"Colorado Option" heads into the home stretch with some last-minute tweaks...

Colorado

A couple of weeks ago I noted that Colorado was close to becoming the second state to implement their own state-level quasi-Public Option plan (Washington State was the first to do so a year ago).

I say "quasi-" because, similar to Washington's, Colorado's proposal isn't a "true" public option in the sense that the state itself would be administering a healthcare program by dealing directly with hospitals, doctors, drugmakers and clinics.

Instead, like WA's "Cascade Care" program, the state would instead design the parameters and requirements of the healthcare policies in question, but they would actually be administered by private insurance carriers and sold on the state's ACA exchange, Connect for Health Colorado. While it's hardly ideal, it would still be an important step forward.

As of today, it looks like the "Colorado Option" bill is on the verge of being made real...with some last-minute changes: (via Andrew Kenney of CPR News):

A proposal to create a new government-backed insurance plan passed another significant hurdle as Democrats voted to advance the “Colorado Option” through the state Senate on Wednesday.

The approval means that the bill is nearly guaranteed to become law. Once it’s in effect, new health insurance plans would be offered on the individual and small-group markets. It would not directly affect employer-provided insurance.

The state House has already approved the legislation. But the latest milestone came after rapid-fire negotiations as the sponsors tried to balance the interests of patients, health insurers, hospitals and doctors. A new deal with one side, the doctors, prompted fresh outrage from the insurance companies — but it also may have cemented votes from wavering Democrats.

...Democrats claim that the bill could lower insurance premiums 15 percent by 2025, allowing more people to afford a new insurance plan that is also designed to lower out-of-pocket costs. The bill would force insurance companies to sell the Colorado plan across the state, and it would allow the state to regulate the price of medical services to achieve those savings. Instead of a true “public option,” it’s more like a public-private option.
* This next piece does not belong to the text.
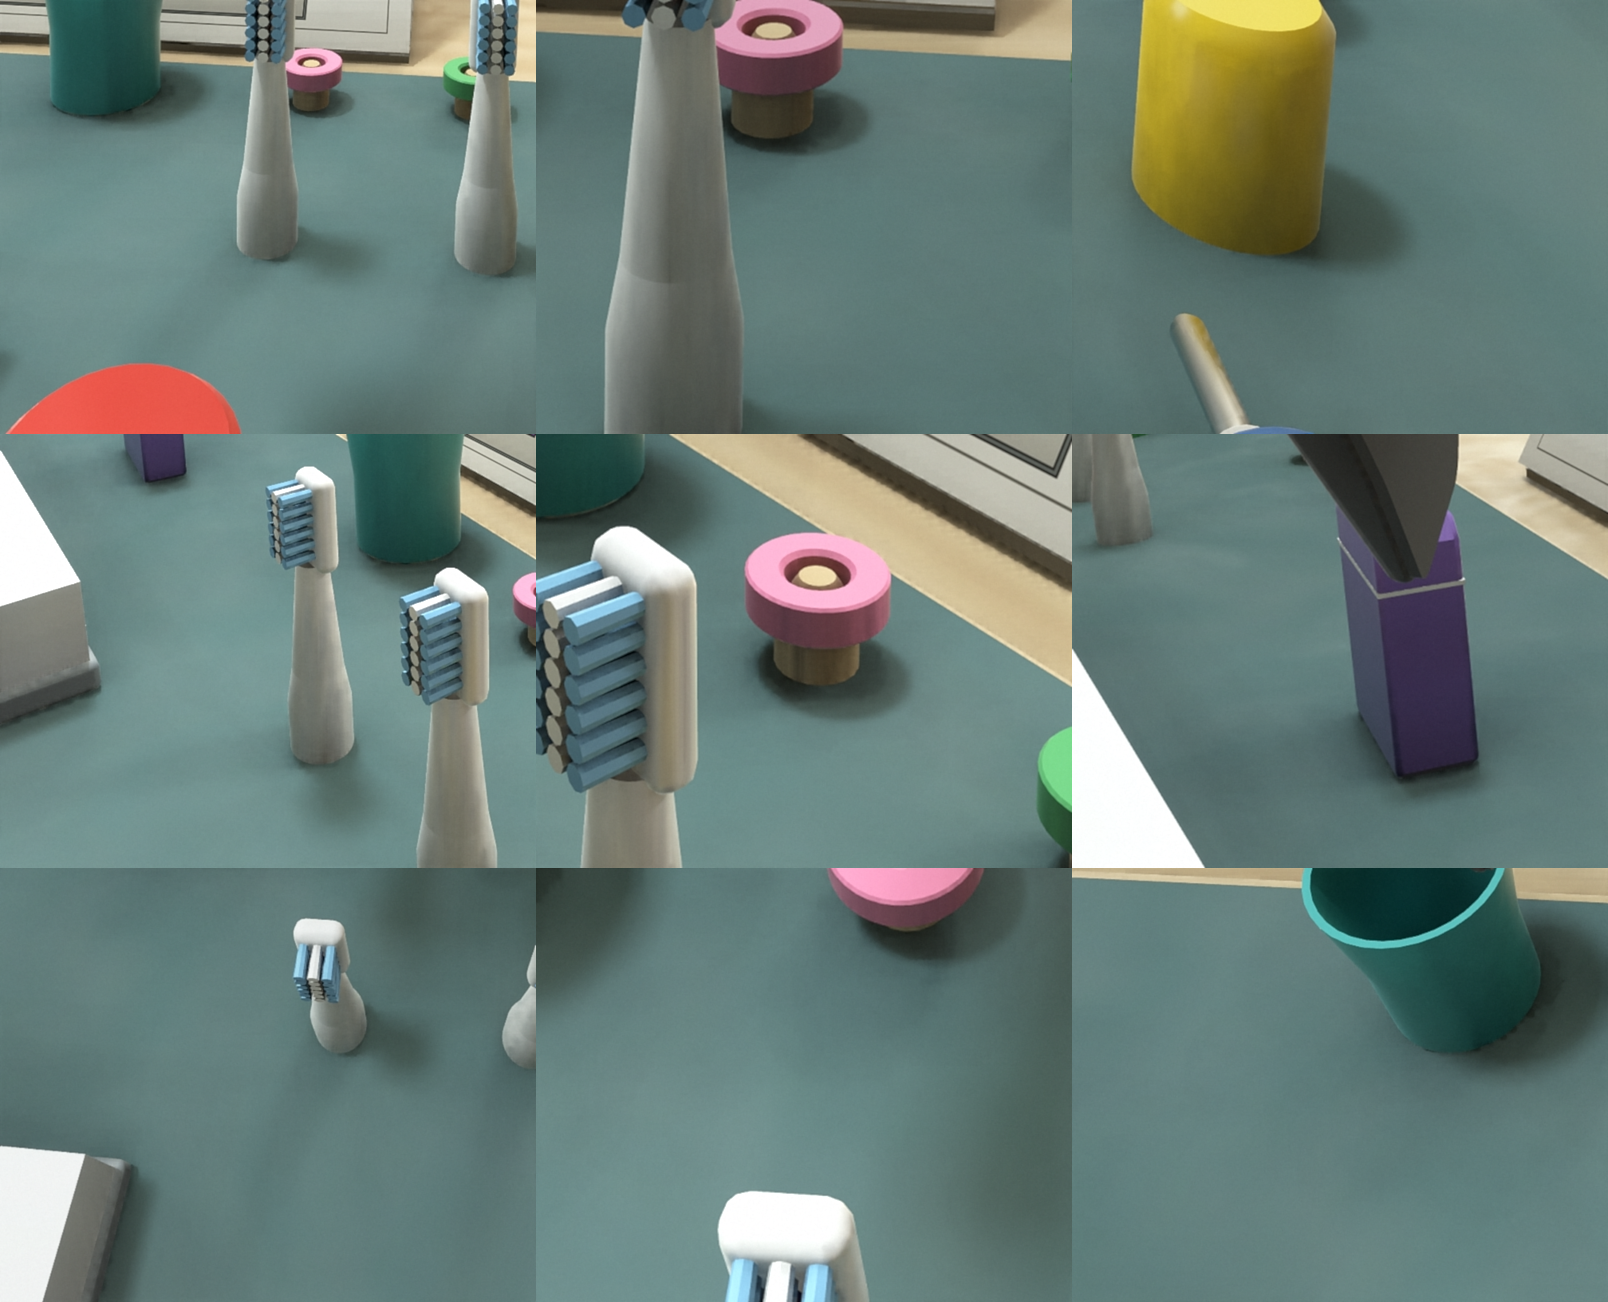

The devil's advocate in me should note that lowering unsubsidized premiums isn't necessarily the same thing as reducing the net premiums which enrollees end up paying; ironically, due to how "Silver Loading" works, it's conceivable that lowering unsubsidized premiums could end up increasing the net amount which some enrollees have to pay.

However, there's many ways this could end up playing out, and a lot of that also depends on whether or not the enhanced ACA subsidies under the American Rescue Plan are made permanent or not...and whether Senator Shaheen's S.499 bill (which would upgrade benchmark plans from Silver to Gold and restore CSR funding) ends up being passed at the federal level.

...The bill would allow the commissioner to dictate the payment rates that hospitals and doctors receive under the insurance plan, in some cases.

THAT'S the Really Big Deal here: Provider reimbursement rates. It's the single most important provision of any "public option" (whether state or federal), and it's also the main reason why hospitals, doctors and drugmakers are freaking out so much about the prospect.

Case in point:

...Amendments introduced on Tuesday would remove penalties for doctors who refuse to take patients on the Colorado option plan.

...But the same changes pushed the Colorado Association of Health Plans to oppose the bill. CAHP, which represents insurance companies, said that giving more leeway to doctors would make it impossible to reduce premiums.

Annnd there's the rub: The only realistic way to make any Public Option plan significantly less expensive than the status quo is to a) implement some sort of price controls for medical services and b) require providers to participate at those prices.

Smallwood said that with no mandate for independent doctors and small groups to participate, the plan would struggle to get care for patients. The state of Washington has run into similar problems: Its “public option” is not widely available, in part because it doesn’t require providers to accept the plan.

I wrote extensively about those problems back in January, as well as about the changes WA legislators have tried to put into place to address them (with what looks like limited success).

...Amid the last-minute negotiating, the sponsors agreed to reduce the savings target from 18 percent to 15 percent. Donovan said that the bill was meant to help the health care industry work better.

As I've warned before, the odds of actually hitting a 15% savings are slim; while it will vary from plan to plan and county to county, my guess is that overall, 5-10% "list price" savings vs. comparable non-PO plans will end up being more realistic in the real world. However...as I said about Washington's Cascade Care, it's a start.

As for the final steps, that could be coming within the next week or so:

...After the final vote by the Senate, the bill heads back to the House, where lawmakers will consider the Senate’s amendment. Eventually, it will require a signature from Gov. Jared Polis, who has pushed for years for this type of legislation.